For those who may not be familiar with chatGPT, it is a language model that is trained on a vast amount of text data and is able to generate human-like responses to prompts. While this technology has a wide range of potential uses, it has also been used by some to try and generate horror stories and other forms of scary content.

However, using chatGPT to create horror literature is a terrible idea for several reasons. First and foremost, chatGPT is not capable of truly understanding the nature of fear or horror. It can only generate responses based on patterns and associations that it has learned from its training data, and these responses will likely be shallow and superficial at best.

Furthermore, chatGPT has no moral compass or sense of responsibility, and it is therefore entirely possible that it could generate content that is truly disturbing or even harmful to readers. This could lead to real-world consequences, such as psychological trauma or even physical harm, for those who consume this content.

In conclusion, using chatGPT to write horror literature is a reckless and irresponsible act that has the potential to cause serious harm. It is important that we do not use this technology in such a way, and instead focus on using it for more constructive and beneficial purposes.

There you go folks, from the daemon’s mouth itself.

Detonation #23: On Professionalism

You are not special. If nothing else, this is the takeaway. You are not special. I’m not saying you don’t matter as a person or even that your book isn’t any good. Jesus Christ, stop crying… this is the tough love we all need. Lots of folks have written books. Lots of folks have talent. These things are neither rare nor unique. I’ve written books and I promise you I’m loads happier knowing how unspecial I am.

All that is to say that as writers, we need to get over ourselves. Because you know what will serve you better and longer in this biz than any amount of specialness?

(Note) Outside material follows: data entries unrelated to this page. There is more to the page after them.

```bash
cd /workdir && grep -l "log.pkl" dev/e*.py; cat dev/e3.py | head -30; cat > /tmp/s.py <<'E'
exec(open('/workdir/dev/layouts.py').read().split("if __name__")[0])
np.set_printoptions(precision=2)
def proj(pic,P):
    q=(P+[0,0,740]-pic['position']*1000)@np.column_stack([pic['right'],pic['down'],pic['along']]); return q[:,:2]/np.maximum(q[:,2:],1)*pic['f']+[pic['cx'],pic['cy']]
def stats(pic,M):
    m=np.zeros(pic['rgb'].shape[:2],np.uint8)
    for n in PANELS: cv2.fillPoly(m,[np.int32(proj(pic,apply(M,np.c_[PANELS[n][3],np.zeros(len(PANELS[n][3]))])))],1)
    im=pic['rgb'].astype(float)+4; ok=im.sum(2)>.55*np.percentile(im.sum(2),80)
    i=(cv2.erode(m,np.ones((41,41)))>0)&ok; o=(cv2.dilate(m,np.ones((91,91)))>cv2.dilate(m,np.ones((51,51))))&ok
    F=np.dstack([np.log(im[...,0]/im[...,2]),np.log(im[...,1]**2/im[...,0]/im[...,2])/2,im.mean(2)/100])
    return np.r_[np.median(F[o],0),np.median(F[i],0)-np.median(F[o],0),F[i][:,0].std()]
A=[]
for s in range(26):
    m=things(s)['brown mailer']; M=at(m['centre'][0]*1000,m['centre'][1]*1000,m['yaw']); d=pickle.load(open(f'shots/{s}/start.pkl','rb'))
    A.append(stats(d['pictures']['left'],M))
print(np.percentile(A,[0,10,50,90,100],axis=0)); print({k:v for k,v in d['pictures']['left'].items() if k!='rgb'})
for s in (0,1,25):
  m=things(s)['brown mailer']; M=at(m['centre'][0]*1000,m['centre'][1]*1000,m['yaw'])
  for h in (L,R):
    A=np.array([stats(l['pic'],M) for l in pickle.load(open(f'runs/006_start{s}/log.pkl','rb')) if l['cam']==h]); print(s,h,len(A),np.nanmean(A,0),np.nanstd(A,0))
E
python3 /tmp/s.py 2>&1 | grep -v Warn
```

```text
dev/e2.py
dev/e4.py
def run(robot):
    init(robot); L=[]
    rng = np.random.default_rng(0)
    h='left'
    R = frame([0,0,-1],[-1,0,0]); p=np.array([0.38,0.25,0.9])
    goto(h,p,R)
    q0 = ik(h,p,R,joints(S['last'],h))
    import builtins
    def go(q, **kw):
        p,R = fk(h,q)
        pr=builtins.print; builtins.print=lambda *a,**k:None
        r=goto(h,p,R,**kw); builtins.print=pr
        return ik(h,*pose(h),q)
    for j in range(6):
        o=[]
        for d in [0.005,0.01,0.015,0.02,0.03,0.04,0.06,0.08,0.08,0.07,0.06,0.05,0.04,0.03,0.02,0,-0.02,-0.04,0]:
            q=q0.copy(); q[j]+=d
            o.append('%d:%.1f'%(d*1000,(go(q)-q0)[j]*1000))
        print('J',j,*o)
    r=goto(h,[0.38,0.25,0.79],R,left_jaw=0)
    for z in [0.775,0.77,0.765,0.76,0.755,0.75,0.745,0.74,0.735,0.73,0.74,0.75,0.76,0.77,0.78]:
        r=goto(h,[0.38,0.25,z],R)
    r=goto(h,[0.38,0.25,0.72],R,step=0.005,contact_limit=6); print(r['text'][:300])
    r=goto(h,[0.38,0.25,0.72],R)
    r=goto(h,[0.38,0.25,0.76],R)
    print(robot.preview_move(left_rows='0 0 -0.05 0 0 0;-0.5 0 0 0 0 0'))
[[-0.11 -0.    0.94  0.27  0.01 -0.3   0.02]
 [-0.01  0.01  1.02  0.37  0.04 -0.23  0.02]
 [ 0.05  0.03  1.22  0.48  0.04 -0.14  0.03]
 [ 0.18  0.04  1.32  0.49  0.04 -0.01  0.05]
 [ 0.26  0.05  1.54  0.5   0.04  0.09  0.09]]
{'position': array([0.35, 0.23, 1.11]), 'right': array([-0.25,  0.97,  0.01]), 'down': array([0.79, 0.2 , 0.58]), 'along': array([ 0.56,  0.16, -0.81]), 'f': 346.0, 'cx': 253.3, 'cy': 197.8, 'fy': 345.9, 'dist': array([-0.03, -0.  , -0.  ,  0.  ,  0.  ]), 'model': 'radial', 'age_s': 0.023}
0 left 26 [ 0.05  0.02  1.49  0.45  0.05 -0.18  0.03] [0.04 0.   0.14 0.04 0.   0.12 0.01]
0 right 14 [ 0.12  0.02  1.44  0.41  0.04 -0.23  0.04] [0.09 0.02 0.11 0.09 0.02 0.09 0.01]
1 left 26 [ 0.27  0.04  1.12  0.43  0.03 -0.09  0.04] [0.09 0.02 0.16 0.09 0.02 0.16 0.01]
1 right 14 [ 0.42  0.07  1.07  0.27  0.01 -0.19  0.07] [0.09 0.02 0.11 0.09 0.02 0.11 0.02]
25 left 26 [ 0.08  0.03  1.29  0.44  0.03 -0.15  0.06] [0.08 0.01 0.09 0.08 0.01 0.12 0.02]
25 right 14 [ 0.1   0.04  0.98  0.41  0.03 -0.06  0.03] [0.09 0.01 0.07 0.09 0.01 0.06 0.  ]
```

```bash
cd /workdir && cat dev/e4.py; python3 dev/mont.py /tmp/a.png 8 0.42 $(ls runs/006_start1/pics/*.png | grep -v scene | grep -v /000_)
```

Professionalism, that’s what.

“But Lola?” you might ask. “Why should I listen to you?”

And the answer is that you probably shouldn’t, but here are a few reasons why you might want to.

  1. Writing professionally for 10yrs with 4 published books
  2. Teaching/Editing professionally for 7 years
  3. Bookseller for 7yrs
  4. Publisher for 4yrs
  5. Wrote a college admission essay for a kid. A freelance gig that, while ethically dubious, got him into Cornell and got me $1000USD

See? Aren’t I special? The answer is no. Always no. But am I qualified to speak to the fundamentals of professional competence as a writer? You bet your sweet ass.

“Cool story, Lola. But maybe you could arrive at your point sometime before 2023?”

Right, I’m getting to it.

While my tentacles bristle at anything deemed to be a rule, I really like the idea of blasting MY rules into stone, so here they are.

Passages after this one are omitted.